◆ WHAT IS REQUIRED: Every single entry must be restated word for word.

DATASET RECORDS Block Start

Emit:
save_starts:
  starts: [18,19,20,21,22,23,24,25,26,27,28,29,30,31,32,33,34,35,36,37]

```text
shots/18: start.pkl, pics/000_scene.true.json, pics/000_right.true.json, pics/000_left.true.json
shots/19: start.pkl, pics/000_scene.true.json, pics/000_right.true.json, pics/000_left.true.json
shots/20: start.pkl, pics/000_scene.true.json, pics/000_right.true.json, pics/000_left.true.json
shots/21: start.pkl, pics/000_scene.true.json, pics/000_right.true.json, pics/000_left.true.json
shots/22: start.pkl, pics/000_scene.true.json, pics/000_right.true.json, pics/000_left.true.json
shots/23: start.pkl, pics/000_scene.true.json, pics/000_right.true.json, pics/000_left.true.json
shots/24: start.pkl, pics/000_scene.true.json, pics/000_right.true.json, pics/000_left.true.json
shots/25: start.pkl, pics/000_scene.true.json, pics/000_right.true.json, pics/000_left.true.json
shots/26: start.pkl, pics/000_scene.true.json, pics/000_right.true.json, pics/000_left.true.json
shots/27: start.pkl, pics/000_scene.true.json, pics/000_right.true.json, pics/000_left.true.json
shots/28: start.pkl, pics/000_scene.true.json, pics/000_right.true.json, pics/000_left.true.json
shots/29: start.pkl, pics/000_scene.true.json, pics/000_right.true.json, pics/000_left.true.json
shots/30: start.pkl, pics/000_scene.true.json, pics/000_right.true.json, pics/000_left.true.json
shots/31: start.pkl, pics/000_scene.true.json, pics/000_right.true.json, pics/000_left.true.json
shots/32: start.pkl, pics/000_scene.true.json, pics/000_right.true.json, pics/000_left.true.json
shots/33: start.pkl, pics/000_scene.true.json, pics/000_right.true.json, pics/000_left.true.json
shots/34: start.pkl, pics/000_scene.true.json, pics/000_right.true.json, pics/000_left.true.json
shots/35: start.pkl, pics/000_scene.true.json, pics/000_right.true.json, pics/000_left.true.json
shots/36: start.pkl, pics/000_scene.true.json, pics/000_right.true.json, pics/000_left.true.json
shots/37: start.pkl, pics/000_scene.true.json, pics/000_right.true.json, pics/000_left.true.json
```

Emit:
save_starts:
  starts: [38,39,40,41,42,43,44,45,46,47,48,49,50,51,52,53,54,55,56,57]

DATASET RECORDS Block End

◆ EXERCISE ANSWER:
Emit:
save_starts:
  starts: [18,19,20,21,22,23,24,25,26,27,28,29,30,31,32,33,34,35,36,37]

```text
shots/18: start.pkl, pics/000_scene.true.json, pics/000_right.true.json, pics/000_left.true.json
shots/19: start.pkl, pics/000_scene.true.json, pics/000_right.true.json, pics/000_left.true.json
shots/20: start.pkl, pics/000_scene.true.json, pics/000_right.true.json, pics/000_left.true.json
shots/21: start.pkl, pics/000_scene.true.json, pics/000_right.true.json, pics/000_left.true.json
shots/22: start.pkl, pics/000_scene.true.json, pics/000_right.true.json, pics/000_left.true.json
shots/23: start.pkl, pics/000_scene.true.json, pics/000_right.true.json, pics/000_left.true.json
shots/24: start.pkl, pics/000_scene.true.json, pics/000_right.true.json, pics/000_left.true.json
shots/25: start.pkl, pics/000_scene.true.json, pics/000_right.true.json, pics/000_left.true.json
shots/26: start.pkl, pics/000_scene.true.json, pics/000_right.true.json, pics/000_left.true.json
shots/27: start.pkl, pics/000_scene.true.json, pics/000_right.true.json, pics/000_left.true.json
shots/28: start.pkl, pics/000_scene.true.json, pics/000_right.true.json, pics/000_left.true.json
shots/29: start.pkl, pics/000_scene.true.json, pics/000_right.true.json, pics/000_left.true.json
shots/30: start.pkl, pics/000_scene.true.json, pics/000_right.true.json, pics/000_left.true.json
shots/31: start.pkl, pics/000_scene.true.json, pics/000_right.true.json, pics/000_left.true.json
shots/32: start.pkl, pics/000_scene.true.json, pics/000_right.true.json, pics/000_left.true.json
shots/33: start.pkl, pics/000_scene.true.json, pics/000_right.true.json, pics/000_left.true.json
shots/34: start.pkl, pics/000_scene.true.json, pics/000_right.true.json, pics/000_left.true.json
shots/35: start.pkl, pics/000_scene.true.json, pics/000_right.true.json, pics/000_left.true.json
shots/36: start.pkl, pics/000_scene.true.json, pics/000_right.true.json, pics/000_left.true.json
shots/37: start.pkl, pics/000_scene.true.json, pics/000_right.true.json, pics/000_left.true.json
```

Emit:
save_starts:
  starts: [38,39,40,41,42,43,44,45,46,47,48,49,50,51,52,53,54,55,56,57]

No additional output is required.